Em poucas palavras, a digitalização é o processo de criação de um design de bordado pronto para a máquina de Bordado. No passado, a digitalização era um processo altamente técnico e trabalhoso com uma dificuldade considerável para ser aprendido. Hoje, com avanços em hardware e software, praticamente qualquer pessoa pode criar seus próprios projetos de bordados

Primeiro, um pouco de história

Você pode ter escutado a digitalização ser chamada de “puncionamento” ou até mesmo “programação” ou ainda bordados chamados de “fitas” ou “cartões”- todos termos que remetem à história desta atividade.

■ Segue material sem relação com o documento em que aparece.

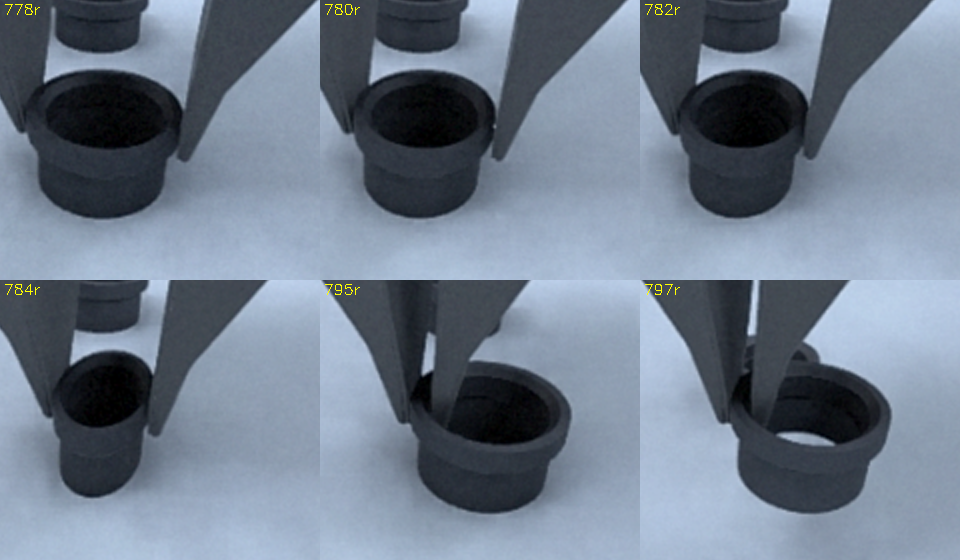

Originalmente, os designers de bordados eram chamados de “perfuradores” porque eles literalmente perfuravam fitas de papel – e, portanto, o nome: fitas. Eu, por um lado, fico feliz que o processo tenha evoluído antes que eu entrasse na área da digitalização pois não tenho certeza de que teria a paciência necessária. Você consegue imaginar a dificuldade em se criar um bordado antes mesmo de poder enxergá-lo?

Mais tarde, ao passo em que entrávamos na “era da computação”, a digitalização se tornou um termo comum visto que criávamos arquivos digitais baseados em desenhos feitos à mão usando um dispositivo de cursor (espécie de mouse) em um quadro gigante. Em meados dos anos 1990, a digitalização “na tela” começou a se popularizar e ao fim da década se tornou o método preferido para criação de projetos de bordados.

Também em meados dos anos noventa, opções de bordados começaram a aparecer em máquinas de costura domésticas de alta performance, primeiro nas máquinas da Janome e, logo em seguida, as principais marcas também entraram neste mercado. Muitas dessas máquinas usavam uma espécie de cartão de memória que carregava designs prontos e daí se originou o termo “cartão” na indústria do bordado.

Os softwares apresentaram avanços ainda maiores nos anos 90 e no começo do século XXI, passando dos sistemas DOS considerados pobres em recursos, a programas altamente sofisticados tanto para os Macintosh quanto para os sistemas Windows. Ao passo que os computadores avançavam, os programas também evoluíam. Entretanto, até recentemente, apesar de parecerem poderosos, os programas disponíveis demandavam investimentos significativos tanto financeiramente quanto em questões de tempo. E tempo era definitivamente o maior percalço. As bordadeiras não só deveriam aprender a usar o software como também entender a teoria por trás da “construção” de um design apropriado. De fato, antigamente era um requisito básico que se trabalhasse no mínimo por 2 anos como bordadeira de produção antes de sequer abrir um software de digitalização!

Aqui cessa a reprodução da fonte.